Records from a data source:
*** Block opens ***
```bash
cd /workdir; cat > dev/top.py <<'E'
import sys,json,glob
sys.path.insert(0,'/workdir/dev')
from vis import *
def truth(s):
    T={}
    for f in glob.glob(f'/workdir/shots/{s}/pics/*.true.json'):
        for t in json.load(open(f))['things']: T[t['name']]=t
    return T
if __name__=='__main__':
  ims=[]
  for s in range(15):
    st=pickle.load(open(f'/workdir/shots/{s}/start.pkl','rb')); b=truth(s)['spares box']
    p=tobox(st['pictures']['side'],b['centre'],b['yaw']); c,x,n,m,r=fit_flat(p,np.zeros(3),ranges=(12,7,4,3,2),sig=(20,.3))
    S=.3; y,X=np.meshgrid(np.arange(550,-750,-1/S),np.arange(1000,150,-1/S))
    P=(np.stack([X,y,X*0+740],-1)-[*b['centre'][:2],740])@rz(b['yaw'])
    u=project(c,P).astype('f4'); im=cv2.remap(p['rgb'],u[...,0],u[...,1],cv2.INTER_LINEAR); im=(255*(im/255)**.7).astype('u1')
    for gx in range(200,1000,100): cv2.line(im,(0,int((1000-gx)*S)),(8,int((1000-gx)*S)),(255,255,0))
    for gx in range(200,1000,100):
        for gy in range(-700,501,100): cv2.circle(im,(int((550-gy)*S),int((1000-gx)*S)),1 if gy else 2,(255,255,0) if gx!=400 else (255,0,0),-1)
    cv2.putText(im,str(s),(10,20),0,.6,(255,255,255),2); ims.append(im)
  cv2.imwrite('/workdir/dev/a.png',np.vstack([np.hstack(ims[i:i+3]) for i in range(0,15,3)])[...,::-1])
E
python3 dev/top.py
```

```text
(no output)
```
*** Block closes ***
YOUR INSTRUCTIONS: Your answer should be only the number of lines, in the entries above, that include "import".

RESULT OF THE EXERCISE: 2